Brian Sims
Editor

“Gap widens between rising risks and workforce bandwidth” reports AuditBoard

COMPLIANCE AND risk management specialist AuditBoard has announced the results of its industry benchmark survey, available in the accompanying report entitled ‘Internal Audit’s Expanding Role: The Foundation for Connected Risk’, which finds that over 50% of key stakeholders including Audit Committees, Boards of Directors and CFOs are looking to internal audit teams to take on more risk-related work.

The study reveals that these expanding expectations are emerging at a time when Internal Audit has limited bandwidth for advisory-related services, while in parallel increasing risk demand and insufficient risk management capacity are creating a risk coverage gap for businesses.

Change and unpredictability arising from economic, geopolitical, regulatory and cyber risks are unrelenting. If not managed from a position of strength and preparedness, they can lead to significant negative consequences for enterprises, including damaging financial and reputational impacts, penalties from non-compliance with regulations (currently averaging £11 million per non-compliance event), lost revenues or market share from third party risk incidents and material weaknesses that can lead to losses in market value and investor confidence alike.

The most critical impact, however, is also the most common. In most organisations, management simply isn’t gleaning the information needed to make solid risk-informed decisions and drive business value.

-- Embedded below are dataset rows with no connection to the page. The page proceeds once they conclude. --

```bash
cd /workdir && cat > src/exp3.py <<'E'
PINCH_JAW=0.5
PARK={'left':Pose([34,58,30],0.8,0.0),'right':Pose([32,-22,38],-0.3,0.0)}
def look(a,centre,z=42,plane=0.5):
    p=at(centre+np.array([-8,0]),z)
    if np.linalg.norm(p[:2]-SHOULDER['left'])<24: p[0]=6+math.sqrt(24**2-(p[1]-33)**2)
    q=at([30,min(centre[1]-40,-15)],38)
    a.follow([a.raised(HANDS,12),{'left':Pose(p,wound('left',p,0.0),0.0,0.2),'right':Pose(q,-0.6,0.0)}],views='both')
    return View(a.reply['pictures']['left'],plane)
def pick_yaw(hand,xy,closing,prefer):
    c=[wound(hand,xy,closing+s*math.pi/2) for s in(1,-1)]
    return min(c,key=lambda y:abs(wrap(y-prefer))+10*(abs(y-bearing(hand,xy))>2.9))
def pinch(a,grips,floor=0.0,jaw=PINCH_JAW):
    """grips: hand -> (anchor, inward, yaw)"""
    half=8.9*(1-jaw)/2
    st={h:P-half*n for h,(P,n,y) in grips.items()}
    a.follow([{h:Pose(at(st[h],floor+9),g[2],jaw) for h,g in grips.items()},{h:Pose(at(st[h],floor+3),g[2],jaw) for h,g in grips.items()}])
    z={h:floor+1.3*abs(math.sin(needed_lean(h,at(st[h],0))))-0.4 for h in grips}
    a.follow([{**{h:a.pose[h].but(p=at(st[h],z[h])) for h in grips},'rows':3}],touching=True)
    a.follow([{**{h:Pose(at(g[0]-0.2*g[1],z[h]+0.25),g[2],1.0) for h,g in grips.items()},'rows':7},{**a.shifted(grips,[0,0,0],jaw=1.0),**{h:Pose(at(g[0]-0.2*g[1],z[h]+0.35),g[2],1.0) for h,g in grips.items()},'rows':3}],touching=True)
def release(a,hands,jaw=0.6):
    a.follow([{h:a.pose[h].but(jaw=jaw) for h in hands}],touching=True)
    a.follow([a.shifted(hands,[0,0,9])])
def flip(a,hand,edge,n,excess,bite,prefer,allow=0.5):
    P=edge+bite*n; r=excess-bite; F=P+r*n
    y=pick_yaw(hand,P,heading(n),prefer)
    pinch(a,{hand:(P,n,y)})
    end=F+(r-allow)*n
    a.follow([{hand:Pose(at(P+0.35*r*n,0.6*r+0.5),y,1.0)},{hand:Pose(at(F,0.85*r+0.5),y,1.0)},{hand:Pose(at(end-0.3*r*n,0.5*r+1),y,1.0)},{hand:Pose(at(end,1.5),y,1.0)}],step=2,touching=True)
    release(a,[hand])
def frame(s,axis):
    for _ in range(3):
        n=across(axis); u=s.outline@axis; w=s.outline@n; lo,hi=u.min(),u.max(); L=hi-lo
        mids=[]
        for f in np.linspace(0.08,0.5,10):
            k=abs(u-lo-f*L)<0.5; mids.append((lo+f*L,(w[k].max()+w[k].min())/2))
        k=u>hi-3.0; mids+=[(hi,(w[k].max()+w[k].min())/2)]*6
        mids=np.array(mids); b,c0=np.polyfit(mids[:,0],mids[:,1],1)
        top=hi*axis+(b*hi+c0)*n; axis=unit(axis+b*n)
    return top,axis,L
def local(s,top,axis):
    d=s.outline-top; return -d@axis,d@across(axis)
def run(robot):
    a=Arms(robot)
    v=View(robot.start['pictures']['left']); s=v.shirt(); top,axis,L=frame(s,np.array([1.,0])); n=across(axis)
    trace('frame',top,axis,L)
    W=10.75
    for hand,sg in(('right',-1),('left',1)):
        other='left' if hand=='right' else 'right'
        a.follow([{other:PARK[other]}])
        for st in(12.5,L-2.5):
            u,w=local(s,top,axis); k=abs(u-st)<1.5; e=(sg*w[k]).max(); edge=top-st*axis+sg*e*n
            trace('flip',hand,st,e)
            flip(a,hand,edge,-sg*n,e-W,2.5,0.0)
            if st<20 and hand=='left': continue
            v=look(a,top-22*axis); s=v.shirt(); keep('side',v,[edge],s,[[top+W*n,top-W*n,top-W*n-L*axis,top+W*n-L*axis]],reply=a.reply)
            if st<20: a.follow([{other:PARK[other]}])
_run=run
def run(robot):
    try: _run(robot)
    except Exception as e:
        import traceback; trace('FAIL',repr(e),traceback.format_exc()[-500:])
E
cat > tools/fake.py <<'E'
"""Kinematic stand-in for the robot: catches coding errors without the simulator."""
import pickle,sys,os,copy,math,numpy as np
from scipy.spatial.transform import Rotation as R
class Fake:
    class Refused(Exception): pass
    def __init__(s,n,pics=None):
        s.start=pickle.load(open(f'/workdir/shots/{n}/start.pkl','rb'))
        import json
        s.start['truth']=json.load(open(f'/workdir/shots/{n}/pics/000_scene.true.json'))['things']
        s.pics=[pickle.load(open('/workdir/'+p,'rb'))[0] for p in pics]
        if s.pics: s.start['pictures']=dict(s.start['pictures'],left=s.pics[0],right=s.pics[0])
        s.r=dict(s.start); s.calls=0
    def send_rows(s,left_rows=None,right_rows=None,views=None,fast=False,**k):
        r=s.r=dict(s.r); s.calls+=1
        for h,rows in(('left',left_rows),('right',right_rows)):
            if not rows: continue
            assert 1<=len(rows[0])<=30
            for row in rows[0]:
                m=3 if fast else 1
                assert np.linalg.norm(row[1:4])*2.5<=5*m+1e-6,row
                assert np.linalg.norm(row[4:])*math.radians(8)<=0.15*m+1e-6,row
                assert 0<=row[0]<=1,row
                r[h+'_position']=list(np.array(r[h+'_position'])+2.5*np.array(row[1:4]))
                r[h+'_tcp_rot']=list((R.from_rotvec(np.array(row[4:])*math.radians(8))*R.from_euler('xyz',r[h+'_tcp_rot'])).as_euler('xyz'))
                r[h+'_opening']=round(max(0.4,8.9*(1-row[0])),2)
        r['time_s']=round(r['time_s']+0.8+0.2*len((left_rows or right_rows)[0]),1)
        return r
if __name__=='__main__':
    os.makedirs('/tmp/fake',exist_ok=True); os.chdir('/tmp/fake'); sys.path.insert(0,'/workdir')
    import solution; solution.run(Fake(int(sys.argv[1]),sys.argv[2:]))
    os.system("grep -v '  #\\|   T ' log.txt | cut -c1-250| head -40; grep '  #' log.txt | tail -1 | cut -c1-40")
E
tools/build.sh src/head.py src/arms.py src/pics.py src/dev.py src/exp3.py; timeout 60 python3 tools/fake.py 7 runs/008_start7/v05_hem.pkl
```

The AuditBoard report examines where internal audit teams are currently spending the majority of their time and also where adjustments could be made to help shift the focus towards value-added, risk-related activities.

Key findings

Internal Audit’s remit is expanding as organisations increasingly look to leverage the function’s risk and controls expertise in order to help respond to today’s highly volatile risk landscape.

Information security control testing appears to be growing in practice, with 82% of chief audit executives involved in some capacity and 44% either owning that testing or otherwise being heavily involved.

Continuous monitoring deserves greater internal audit focus. Only 28% of chief audit executives either own or are heavily involved with continuous monitoring of a key process, but 60% of surveyed auditors have some level of involvement in enterprise risk management. Further, 40% have no involvement whatsoever. 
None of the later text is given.